Advancing Predictive Maintenance: A Machine Learning Approach to Power Converter Reliability
Degradation of power electronics components, such as DC-link capacitors in three-phase inverters, poses significant challenges for maintaining reliability and efficiency in modern power systems. Extending the lifespan of power converters and ensuring their safe and efficient operation comes through the identification and mitigation of this degradation. During this secondment, we focused on parameter identification for aging power converters using a system-level condition monitoring framework integrated with machine learning techniques.
The core objective of this work was to develop a condition monitoring framework capable of estimating the degradation of DC-link capacitors, which are among the most failure-prone components in three-phase inverters. By reducing the number and types of sensors required and minimizing sampling requirements, this approach aims to provide a more cost-effective and scalable solution for real-world applications.
One key challenge was to discern capacitor degradation levels across varying operating conditions, including different temperatures, loads, initial voltages, and current distributions, only from system-level signals that are already acquired for control purposes. Traditional condition monitoring methods can suffer from false positives and negatives, particularly when external factors like lower initial voltages affect acquired sequences the same way a reduced capacitance would. Our framework was designed to address these challenges by being robust to such confounding variables, paving the way for more reliable diagnostics.
Our initial efforts focused on analyzing an experimental dataset, from which we developed a machine learning pipeline capable of accurately distinguishing between healthy and degraded capacitors across a range of operating conditions. This pipeline demonstrated its robustness, with results that have been submitted for publication in a conference paper.
Building on this foundation, we explored the use of high-fidelity simulations to replace costly experimental data.
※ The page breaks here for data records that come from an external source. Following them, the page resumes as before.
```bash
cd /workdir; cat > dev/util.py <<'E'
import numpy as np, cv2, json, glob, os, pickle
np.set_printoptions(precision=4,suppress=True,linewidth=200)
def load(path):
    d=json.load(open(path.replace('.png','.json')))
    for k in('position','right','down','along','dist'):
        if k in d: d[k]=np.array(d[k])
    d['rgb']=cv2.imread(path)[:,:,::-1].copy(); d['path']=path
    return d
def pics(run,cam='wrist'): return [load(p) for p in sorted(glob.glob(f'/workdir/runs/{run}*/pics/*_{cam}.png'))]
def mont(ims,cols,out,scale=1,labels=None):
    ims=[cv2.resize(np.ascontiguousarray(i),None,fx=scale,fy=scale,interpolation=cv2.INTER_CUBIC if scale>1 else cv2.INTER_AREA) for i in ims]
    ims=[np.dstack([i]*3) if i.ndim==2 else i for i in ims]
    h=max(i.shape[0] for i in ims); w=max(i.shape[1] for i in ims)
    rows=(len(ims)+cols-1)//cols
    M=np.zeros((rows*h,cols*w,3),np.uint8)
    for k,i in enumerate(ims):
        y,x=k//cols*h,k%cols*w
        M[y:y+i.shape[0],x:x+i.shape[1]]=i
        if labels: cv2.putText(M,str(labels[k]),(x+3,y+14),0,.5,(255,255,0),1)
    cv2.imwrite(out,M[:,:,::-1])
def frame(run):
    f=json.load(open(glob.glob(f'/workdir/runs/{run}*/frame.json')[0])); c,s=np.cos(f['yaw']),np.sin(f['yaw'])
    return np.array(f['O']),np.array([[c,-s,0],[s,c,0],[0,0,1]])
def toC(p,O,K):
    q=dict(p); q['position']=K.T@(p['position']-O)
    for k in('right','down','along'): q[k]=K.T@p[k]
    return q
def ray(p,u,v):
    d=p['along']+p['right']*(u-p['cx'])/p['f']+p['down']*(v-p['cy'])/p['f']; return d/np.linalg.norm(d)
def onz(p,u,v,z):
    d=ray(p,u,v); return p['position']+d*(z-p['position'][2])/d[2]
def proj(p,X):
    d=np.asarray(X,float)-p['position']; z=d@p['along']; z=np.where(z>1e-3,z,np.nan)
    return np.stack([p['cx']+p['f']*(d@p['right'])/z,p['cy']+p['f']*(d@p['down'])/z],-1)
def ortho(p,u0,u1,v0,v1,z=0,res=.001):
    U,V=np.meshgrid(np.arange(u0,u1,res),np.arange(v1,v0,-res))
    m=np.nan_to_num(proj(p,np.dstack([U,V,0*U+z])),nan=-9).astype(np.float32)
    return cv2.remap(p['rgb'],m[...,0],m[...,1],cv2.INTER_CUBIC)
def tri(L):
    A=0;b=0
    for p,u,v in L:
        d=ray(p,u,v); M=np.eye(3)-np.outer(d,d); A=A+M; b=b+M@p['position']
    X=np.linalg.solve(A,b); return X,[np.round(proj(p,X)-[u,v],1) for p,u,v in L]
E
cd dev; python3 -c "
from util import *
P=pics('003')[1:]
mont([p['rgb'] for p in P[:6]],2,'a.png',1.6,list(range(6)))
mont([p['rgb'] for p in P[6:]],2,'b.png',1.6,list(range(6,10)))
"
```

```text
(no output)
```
By leveraging synthetic data generated through simulations, we aim to reduce dependency on expensive experimental datasets while maintaining the accuracy of condition monitoring. The simulations also open the door to broader studies of parameter variation and degradation mechanisms, which are otherwise challenging to replicate in physical setups.
Looking ahead, we plan to adapt a developed physics-informed machine learning framework for use with synthetic datasets and tailor it to the operating conditions we have experimentally. This integration of physical insights into the machine learning pipeline is expected to enhance generalization capabilities and provide a deeper understanding of the degradation mechanisms.
This secondment provided valuable opportunities for interdisciplinary collaboration and knowledge exchange, across system-level condition monitoring, machine learning, and high-fidelity simulations. We have laid the groundwork for further collaboration, building upon the progress made during the secondment.